The US dollar has already faced a backlash in the oil market, with the BRICS countries increasing non-dollar bilateral trade among them. US officials anticipate a gradual decline in the dollar’s share of global reserves, but the use of alternative currencies for now remains limited. Since most of the BRICS economies and the NDB remain dependent on the dollar, there is little risk to its near- to medium-term dominance.
BRICS members exist in a symbiotic relationship with the Western-led global governance system — their development is contingent upon it, and they seem committed to operating within its framework. This is partially a result of path dependence and, more importantly, an indicator of their benefit from the system.
Yet, as BRICS straddles old institutions and its new ambitions, its institutional trajectory is likely to evolve, particularly in connection with its original aspiration to be the voice of the Global South. With great power comes great responsibility and it remains to be seen whether BRICS can deliver the greatest good for less developed countries, whose wellbeing it seeks to advance.
The real appeal of BRICS in the Global South lies less in the group’s top-down rhetoric and more in the new ideas to advance wellbeing and inclusive economic prosperity from the bottom up and the middle out. With ‘the achievement of the UN Sustainable Development Goals (SDGs) in peril’ — barely 15 percent of the targets on track and the World Bank undergoing major reforms, BRICS has an opportunity to step up with development funding and new initiatives.
For example, the current BRICS members are laboratories for digital and financial inclusion and innovation with rapidly evolving digital economies, as evidenced by our Digital Intelligence Index. Such innovations are extremely relevant in the Global South, where many of the world’s 1.5 billion people are excluded from the formal financial system, and many of the billion people living in internet poverty reside. The group’s efforts have not been proportionate with their shared intent to be perceived as a champion of the Global South. BRICS has yet to effectively leverage the digital development expertise of its member states.
It remains to be seen whether the bloc can design, share and scale concrete policy solutions as the 2024 BRICS presidency implements the Strategy for BRICS Economic Partnership 2025, with the digital economy at the forefront of its agenda.

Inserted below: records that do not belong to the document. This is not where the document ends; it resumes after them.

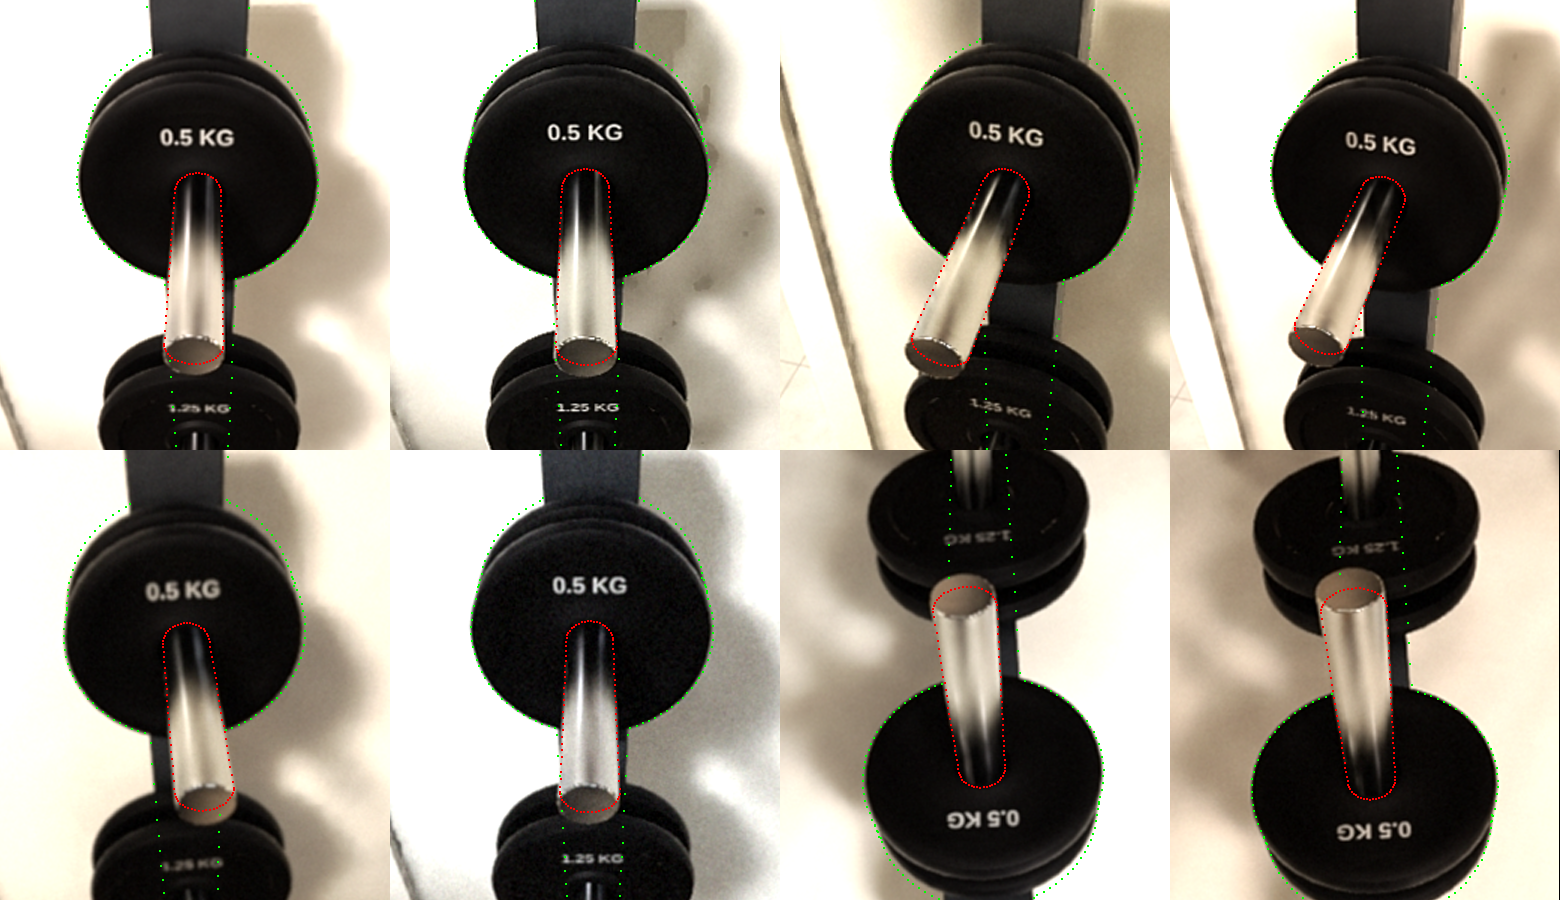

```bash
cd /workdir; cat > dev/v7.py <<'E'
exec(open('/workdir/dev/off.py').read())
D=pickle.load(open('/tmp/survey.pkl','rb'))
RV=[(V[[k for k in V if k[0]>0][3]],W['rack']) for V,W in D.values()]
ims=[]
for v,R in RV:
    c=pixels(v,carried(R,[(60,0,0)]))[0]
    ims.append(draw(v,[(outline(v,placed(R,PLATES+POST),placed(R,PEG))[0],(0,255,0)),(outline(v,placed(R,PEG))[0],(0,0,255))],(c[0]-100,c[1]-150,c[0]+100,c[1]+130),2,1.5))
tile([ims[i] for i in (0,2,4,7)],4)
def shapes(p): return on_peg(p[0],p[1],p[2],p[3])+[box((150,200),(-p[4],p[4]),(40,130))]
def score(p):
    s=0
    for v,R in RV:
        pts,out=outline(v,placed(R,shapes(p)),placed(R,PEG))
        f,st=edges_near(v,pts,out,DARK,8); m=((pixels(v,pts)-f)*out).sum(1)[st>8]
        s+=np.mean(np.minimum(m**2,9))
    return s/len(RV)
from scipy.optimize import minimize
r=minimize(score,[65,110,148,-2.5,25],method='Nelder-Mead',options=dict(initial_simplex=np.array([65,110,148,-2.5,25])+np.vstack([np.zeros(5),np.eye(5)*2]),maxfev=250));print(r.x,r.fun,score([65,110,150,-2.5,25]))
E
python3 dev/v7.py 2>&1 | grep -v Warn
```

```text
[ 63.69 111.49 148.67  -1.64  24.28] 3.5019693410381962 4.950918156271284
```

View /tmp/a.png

BRICS member states would do well to harness best practices from within the bloc and corral their digital innovators in the public and private sectors to advance inclusion among the 40 countries seeking inspiration and new development opportunities from BRICS and NDB. Aligning the digital development activities of the NDB more closely with the World Bank’s acceleration efforts would support the bloc’s relationship with Bretton Woods institutions and greatly assist the Global South in reaching the SDGs. Top of Form
The expanded BRICS is poised to persist in both aligning with the existing system where desirable and advocating for specific changes when necessary. It will need to reach a consensus on its priorities and where to deploy its bargaining power. To provide a compelling alternative to the status quo, it must demonstrate a distinctive vision for the Global South and expedite development progress. Otherwise, it risks either becoming the new G77 — an unwieldy political coalition in a deadlocked multilateral system — or the new anti-globalisation movement, a shrill critic of globalisation incapable of designing and scaling alternative and transformational ideas.